Obviously I can only speak for myself, not the community as a whole, but I know why I am less tolerant of the foibles of other magicians/pagans/what-have-you.
Every time I pick up an new book, I’m judging it by the standard of “can this improve my library?” After collecting books for fifteen years, that becomes a pretty high bar. Every time I meet a new practitioner, I get over-excited and start thinking “maybe this is someone I can work with!” Get burnt a couple times – or worse, find a rock-solid group that you have to leave for reasons besides mad personal drama – and that measure, too, becomes stringent. Sooner rather than later, this combination leads me to harsher judgements than are really very fair.
Is this something I’m proud of? Of course not. And does this necessarily apply to the disputes between professional conjurers, pagans, and folk-healers? Maybe not – it’s hard to say as I’m not a pro. But it’s something I try to keep in mind when catching wind of disputes between practitioners: “that dude’s a hack” frequently means “I can’t work with them”.

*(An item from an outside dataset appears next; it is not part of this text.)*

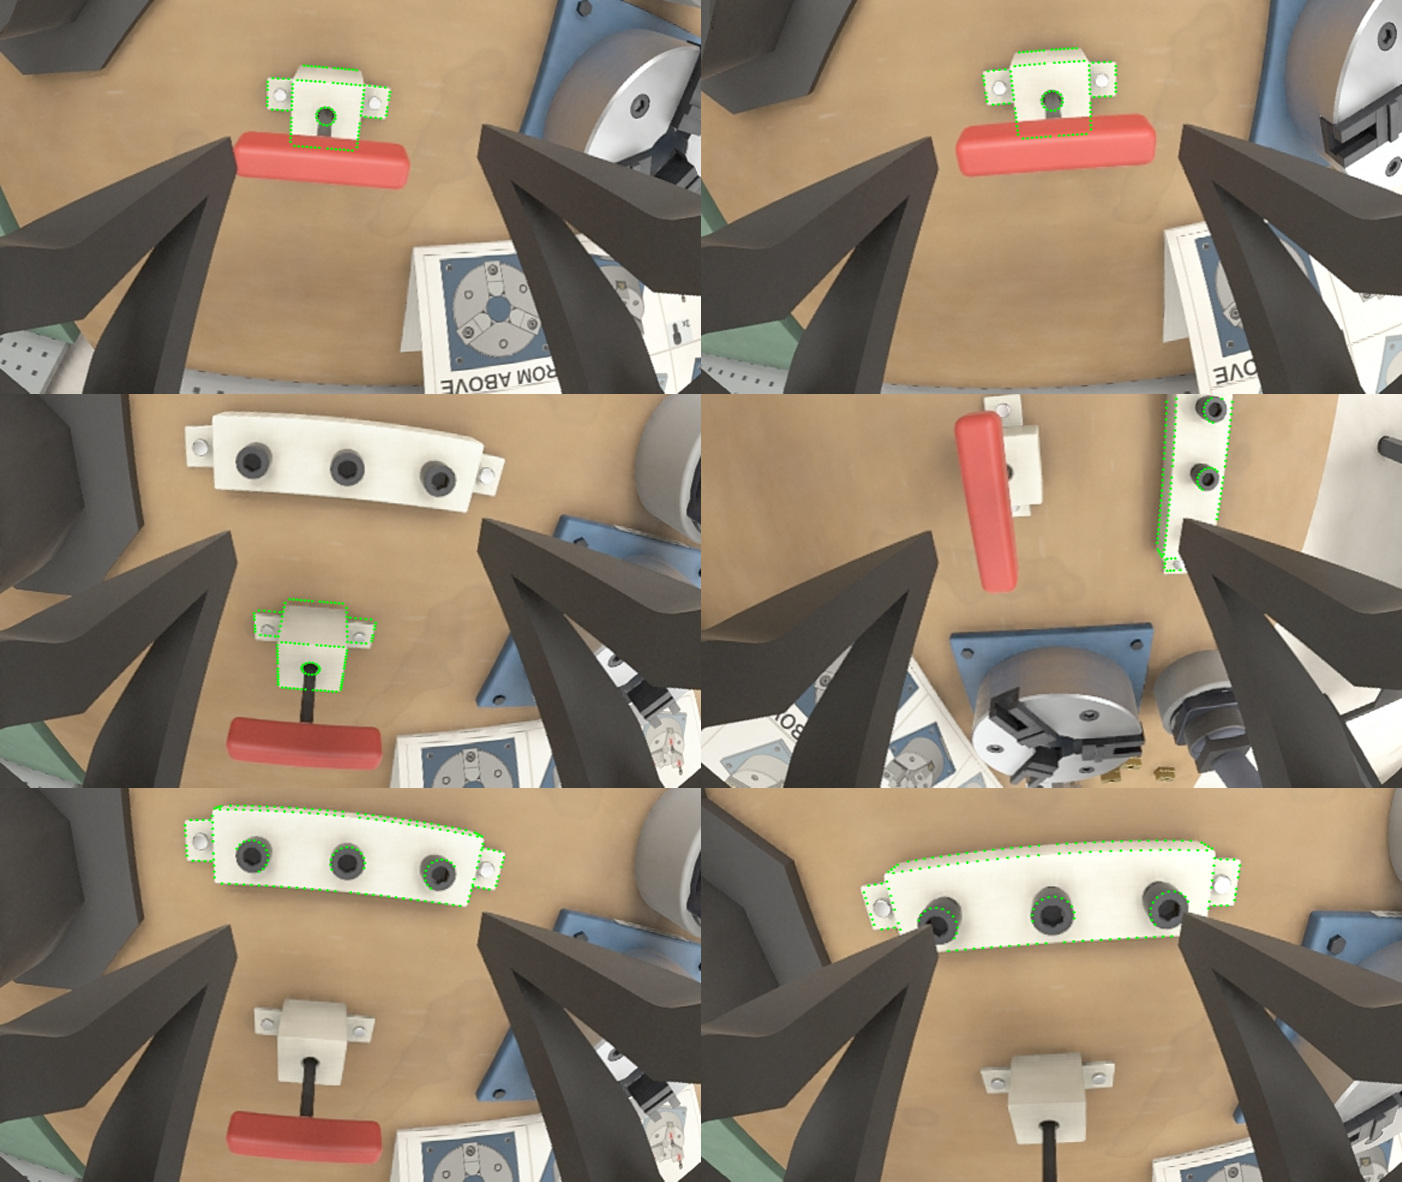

Being nice to our fellow practitioners is the civil thing to do and i certainly agree there.
Likewise finger-pointing isn’t friendly or helpful, but noting common trends *is* helpful.
It is akin to traveling. If one is alerted of potential danger while in unfamiliar territory then they can be cautious and avoid that danger. Given the spiritual damage that can be done by even well-meaning occultists its important to note these trends.
Like all trends they aren’t hard fast facts, nor are they without exception.
We stand in a time where our clients didn’t always have the advantage of being raised in a culture that is familiar with any type of magical practice and so they often have no idea what to expect. Given them a word of caution may help navigate uncharted waters for them.
@ConjureMan Ali very true on the client front. In fact, it’s a double-whammy as consumer behaviour has changed so much in the last generation as well.
Customers expect 100% guaranteed success or your money back. And if something goes wrong they want massive compensation.
Great point. Imma put that in the markets post.